Taking the trees with higher oxalate oxidase levels, the question then is whether this is a good change through the working lifetime of the tree. I asked Phil about this a few years ago and he replied:
https://www.ncbi.nlm.nih.gov/pmc/articles/PMC2634576/
I'm no expert. But you might want to look at that.
I wonder what happens to an older tree.
He had several other thoughts but I won't go beyond pointing to what's published.
This isn't a "he's right they're wrong" comment, not at all -- I grew up in N. Carolina in the 1950s, where the hilltops had huge blowdowns of giant dead chestnut trees, still there, not rotted away. And of course what died is the above-ground part -- the root systems are mostly still there putting up new shoots in rings the diameter of the old giant trees, leafing out for a few years, then getting blighted, only very rarely producing a viable nut.
Given enough millenia, of course, they'd come up with a resistant variation on their own, if we don't dig them up and pave them over -- but I think working to speed that along is a good idea. Everyone is pulling in something they think is the best direction; the result is the sum of all those.
I would suggest you REALLY need to talk to The American Chestnut Foundation; which is doing the breeding work- which has progressed, actually, to the point where the USDA Forest Service, not known as a patsy, is planting thousands of them out in the forest - NOW. The take you are getting from the "virus" people, and the "GMO" people- is very -VERY slanted in favor of their own directions, and they slant the breeding backwards as hard as the can.
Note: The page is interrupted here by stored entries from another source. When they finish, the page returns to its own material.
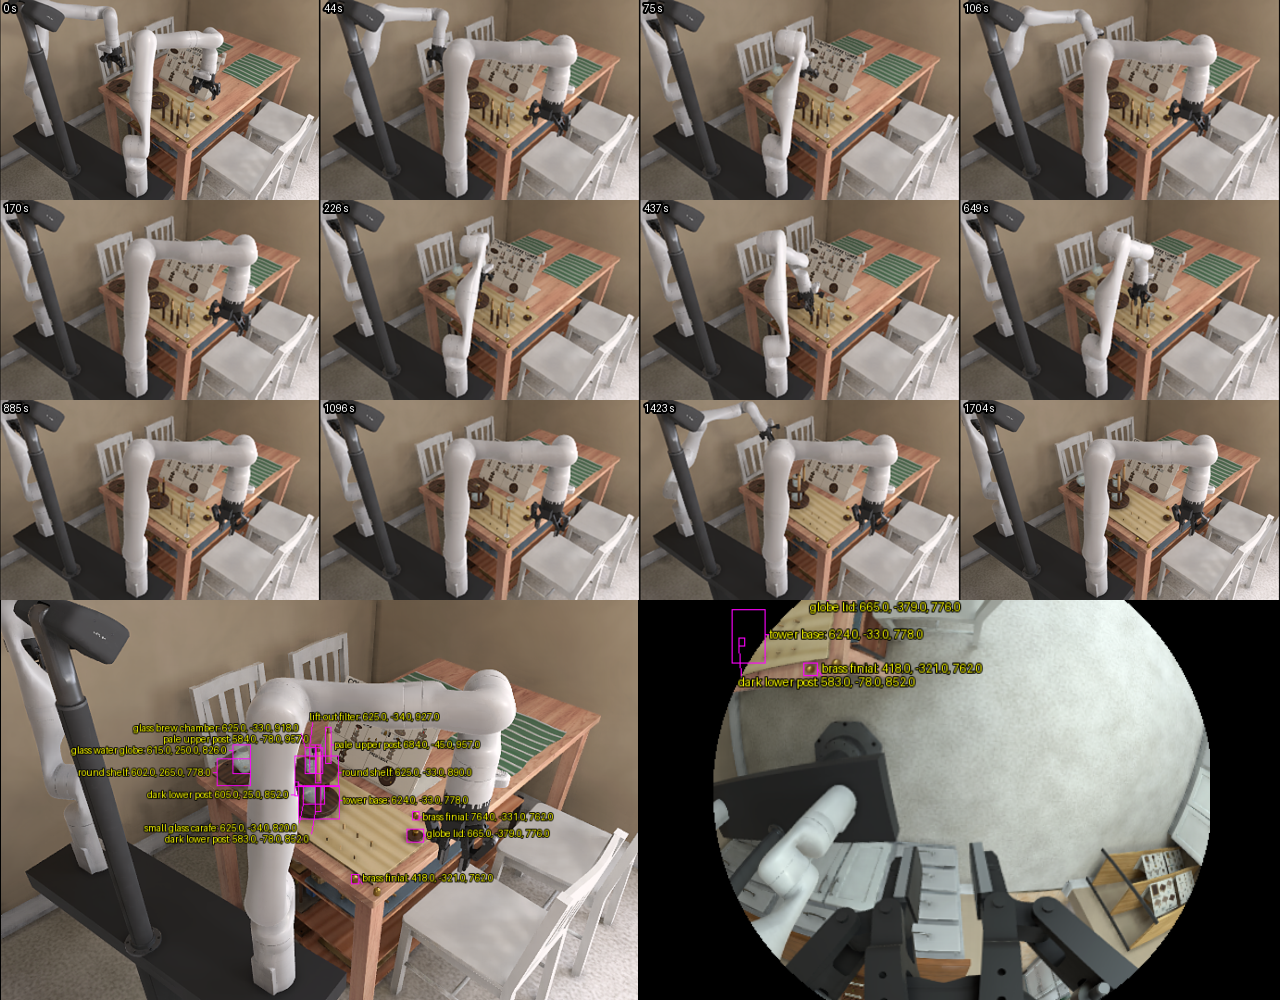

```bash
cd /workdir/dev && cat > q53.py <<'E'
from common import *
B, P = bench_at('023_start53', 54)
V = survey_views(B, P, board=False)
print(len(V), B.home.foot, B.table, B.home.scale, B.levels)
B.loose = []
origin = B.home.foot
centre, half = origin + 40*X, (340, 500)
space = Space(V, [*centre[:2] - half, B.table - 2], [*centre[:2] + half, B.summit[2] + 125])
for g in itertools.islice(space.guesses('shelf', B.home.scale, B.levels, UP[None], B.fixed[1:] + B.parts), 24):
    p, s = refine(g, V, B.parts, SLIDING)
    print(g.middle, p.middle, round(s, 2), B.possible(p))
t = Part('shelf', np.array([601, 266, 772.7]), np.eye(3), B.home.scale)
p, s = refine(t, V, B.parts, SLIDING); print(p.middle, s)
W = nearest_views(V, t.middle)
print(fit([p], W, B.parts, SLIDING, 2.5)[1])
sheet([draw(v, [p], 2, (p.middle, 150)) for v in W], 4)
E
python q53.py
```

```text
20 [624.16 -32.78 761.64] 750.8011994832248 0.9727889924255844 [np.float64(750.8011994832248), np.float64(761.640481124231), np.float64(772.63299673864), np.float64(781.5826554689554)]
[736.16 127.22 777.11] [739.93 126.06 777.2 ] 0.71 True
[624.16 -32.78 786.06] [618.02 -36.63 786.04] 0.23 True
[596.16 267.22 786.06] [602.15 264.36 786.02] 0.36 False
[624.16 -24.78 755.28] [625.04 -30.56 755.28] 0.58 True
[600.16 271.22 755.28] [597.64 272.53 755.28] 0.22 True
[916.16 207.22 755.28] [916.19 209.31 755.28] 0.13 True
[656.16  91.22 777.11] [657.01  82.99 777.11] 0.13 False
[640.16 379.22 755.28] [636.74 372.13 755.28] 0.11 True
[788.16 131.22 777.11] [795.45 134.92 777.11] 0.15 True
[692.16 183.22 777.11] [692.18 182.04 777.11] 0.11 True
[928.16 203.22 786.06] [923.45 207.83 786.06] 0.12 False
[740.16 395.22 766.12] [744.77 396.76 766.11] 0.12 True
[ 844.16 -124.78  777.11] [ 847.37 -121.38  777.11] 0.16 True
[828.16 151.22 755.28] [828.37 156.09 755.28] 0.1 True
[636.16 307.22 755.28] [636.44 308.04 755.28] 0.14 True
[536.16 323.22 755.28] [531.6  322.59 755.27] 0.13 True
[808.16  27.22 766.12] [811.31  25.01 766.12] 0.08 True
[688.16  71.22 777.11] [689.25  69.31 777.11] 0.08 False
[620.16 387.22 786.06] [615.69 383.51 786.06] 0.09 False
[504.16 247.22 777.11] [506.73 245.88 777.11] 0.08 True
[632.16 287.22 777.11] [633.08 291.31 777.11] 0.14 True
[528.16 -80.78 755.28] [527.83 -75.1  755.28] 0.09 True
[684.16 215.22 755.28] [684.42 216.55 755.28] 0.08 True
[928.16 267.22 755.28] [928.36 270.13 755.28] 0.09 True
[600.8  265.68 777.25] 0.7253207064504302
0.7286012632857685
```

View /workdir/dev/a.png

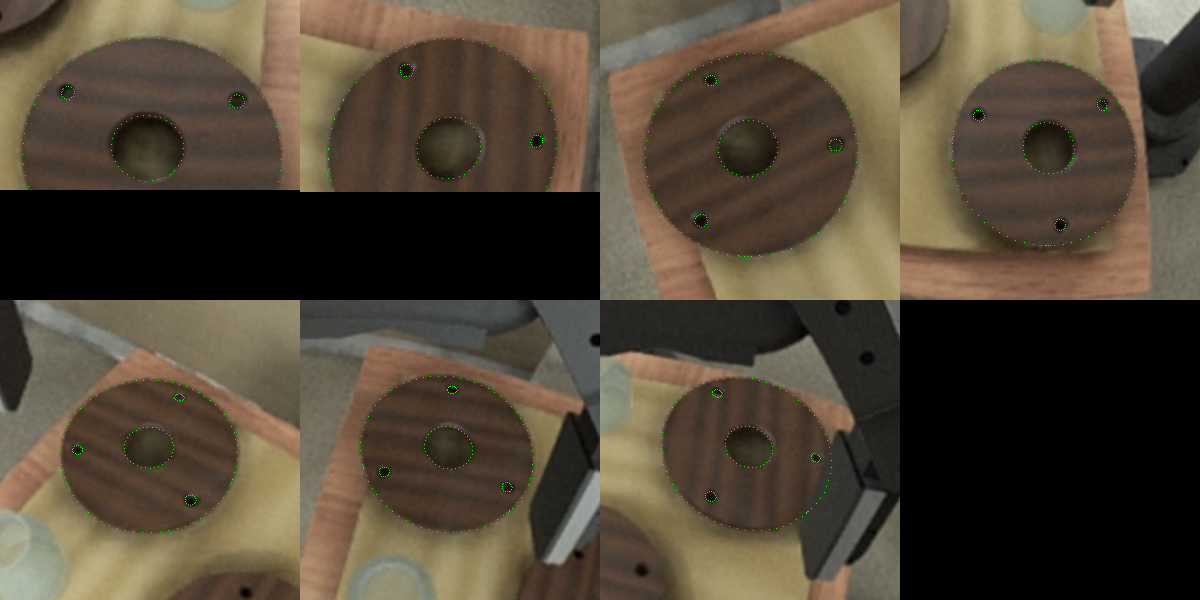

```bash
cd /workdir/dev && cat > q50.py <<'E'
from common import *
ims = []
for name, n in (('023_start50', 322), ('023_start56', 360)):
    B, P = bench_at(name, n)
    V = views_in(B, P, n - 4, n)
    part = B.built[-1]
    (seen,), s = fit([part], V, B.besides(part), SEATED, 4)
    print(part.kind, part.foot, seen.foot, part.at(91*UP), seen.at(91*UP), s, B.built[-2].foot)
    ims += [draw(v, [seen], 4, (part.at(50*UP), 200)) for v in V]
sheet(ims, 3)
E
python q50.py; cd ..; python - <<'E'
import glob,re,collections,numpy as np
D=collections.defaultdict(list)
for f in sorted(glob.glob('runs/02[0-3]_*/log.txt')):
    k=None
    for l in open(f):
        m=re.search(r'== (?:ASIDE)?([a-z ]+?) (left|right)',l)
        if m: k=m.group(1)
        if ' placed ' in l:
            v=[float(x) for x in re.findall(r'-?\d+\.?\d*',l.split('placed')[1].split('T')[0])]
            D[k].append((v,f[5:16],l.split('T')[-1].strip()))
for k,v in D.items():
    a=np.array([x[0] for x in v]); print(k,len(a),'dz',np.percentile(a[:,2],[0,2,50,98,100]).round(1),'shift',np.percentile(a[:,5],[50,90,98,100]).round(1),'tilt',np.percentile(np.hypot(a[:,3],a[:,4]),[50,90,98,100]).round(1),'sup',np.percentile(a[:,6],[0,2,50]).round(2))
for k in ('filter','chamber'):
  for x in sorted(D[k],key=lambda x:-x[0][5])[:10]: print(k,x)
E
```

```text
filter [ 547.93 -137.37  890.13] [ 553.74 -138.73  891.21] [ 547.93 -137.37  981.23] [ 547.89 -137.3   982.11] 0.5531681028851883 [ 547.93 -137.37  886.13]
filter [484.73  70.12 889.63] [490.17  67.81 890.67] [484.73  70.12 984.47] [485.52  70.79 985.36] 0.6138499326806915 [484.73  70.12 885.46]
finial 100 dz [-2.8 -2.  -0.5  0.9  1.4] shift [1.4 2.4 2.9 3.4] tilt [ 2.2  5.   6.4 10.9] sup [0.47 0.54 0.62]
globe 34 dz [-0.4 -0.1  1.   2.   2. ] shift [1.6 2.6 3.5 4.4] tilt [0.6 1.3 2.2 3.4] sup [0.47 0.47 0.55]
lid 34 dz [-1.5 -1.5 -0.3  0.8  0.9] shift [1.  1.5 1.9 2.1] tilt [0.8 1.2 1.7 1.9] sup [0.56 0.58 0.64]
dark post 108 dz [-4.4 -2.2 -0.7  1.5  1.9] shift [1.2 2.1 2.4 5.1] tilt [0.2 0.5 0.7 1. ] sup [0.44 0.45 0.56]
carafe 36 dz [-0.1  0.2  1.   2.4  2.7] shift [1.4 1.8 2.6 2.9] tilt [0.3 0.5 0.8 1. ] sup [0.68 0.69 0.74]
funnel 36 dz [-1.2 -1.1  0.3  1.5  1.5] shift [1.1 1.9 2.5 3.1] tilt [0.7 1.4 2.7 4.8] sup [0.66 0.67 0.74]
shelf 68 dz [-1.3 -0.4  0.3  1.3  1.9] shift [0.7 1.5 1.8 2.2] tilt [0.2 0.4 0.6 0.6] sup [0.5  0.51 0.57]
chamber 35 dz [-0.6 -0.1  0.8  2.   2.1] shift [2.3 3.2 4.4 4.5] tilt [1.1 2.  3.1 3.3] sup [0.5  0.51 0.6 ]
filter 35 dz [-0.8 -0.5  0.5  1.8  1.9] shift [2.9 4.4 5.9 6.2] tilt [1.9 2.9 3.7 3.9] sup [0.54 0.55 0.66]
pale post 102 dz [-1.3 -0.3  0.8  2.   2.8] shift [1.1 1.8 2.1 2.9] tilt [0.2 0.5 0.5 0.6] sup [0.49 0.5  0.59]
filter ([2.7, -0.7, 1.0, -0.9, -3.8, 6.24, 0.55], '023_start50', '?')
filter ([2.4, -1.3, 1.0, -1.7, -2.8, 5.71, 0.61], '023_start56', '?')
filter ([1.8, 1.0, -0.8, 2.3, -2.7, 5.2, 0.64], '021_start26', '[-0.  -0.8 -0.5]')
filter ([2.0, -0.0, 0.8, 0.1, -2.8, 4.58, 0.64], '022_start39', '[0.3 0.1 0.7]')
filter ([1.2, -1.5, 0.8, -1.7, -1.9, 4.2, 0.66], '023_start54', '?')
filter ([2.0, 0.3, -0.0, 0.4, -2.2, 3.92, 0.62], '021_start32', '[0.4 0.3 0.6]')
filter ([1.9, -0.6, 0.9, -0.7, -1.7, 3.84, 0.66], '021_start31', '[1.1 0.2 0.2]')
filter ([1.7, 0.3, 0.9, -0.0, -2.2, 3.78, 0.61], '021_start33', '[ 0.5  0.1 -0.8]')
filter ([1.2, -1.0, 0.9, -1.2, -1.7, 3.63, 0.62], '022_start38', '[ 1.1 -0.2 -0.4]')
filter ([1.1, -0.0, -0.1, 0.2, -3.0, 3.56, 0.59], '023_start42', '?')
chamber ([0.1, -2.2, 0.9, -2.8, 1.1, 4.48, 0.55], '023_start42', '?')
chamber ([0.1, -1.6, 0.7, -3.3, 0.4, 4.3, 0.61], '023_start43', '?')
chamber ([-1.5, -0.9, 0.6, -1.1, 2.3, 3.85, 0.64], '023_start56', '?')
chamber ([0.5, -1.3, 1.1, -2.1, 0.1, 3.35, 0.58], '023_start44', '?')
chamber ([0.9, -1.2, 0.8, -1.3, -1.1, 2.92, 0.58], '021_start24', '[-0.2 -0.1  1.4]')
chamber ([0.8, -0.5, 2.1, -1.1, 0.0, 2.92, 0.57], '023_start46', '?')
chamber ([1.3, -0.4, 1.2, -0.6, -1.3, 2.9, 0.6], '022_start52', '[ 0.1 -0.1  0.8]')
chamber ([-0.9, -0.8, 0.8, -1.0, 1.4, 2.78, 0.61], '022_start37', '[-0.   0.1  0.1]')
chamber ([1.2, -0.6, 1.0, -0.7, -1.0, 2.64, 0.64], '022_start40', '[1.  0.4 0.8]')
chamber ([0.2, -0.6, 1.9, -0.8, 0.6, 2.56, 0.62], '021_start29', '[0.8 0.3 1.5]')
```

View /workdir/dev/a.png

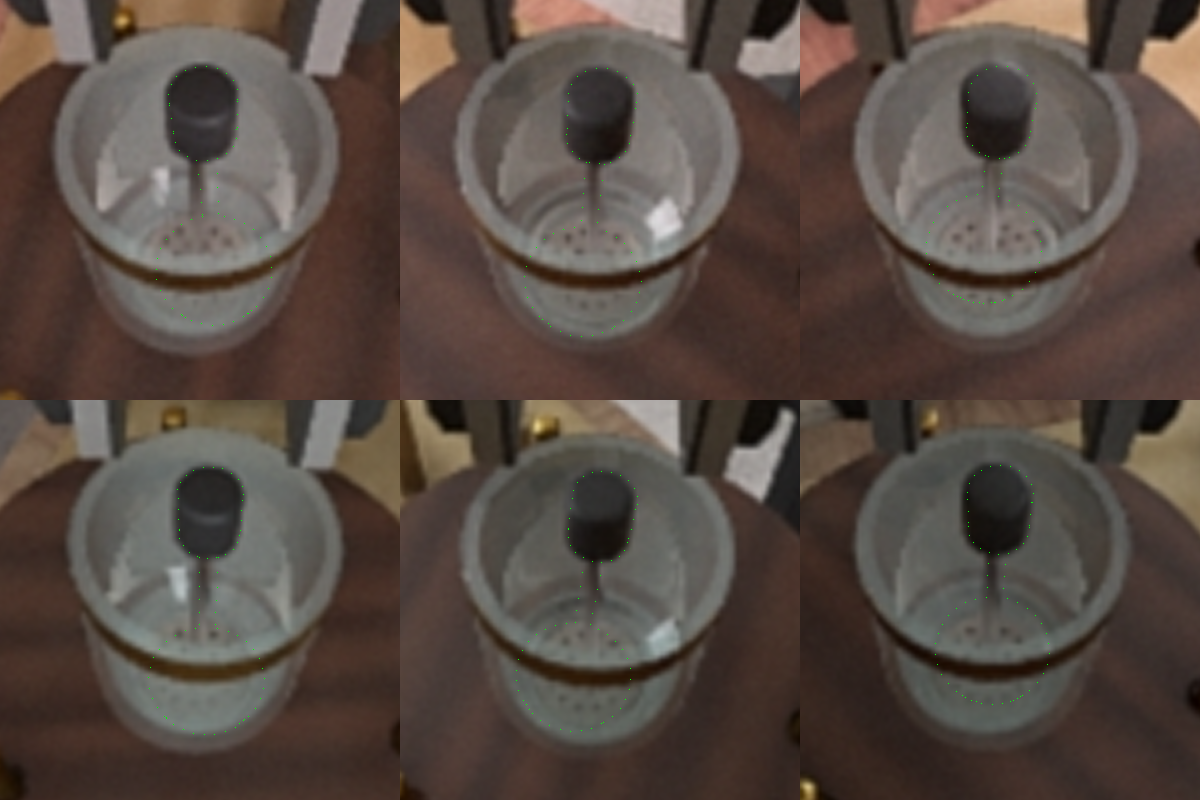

Think of this, though, please- ever time you go to the grocery store and buy fruit and veggies - and meat, for that matter; virtually 100 of those crops have be SUCCESSFULLY - backcrossed. Um - it WORKS. And it's working for the trees. And no; it's NOT slow; a generation every 3 years; and no it's NOT "bad" to have a few extra genes from China in there. You can't tell at all - but, have you heard? Climate is CHANGING. Now exactly why would you want a tree with genes identical to a population from 100 years ago - and no new variation? New variations = EVOLUTION, and um, survival.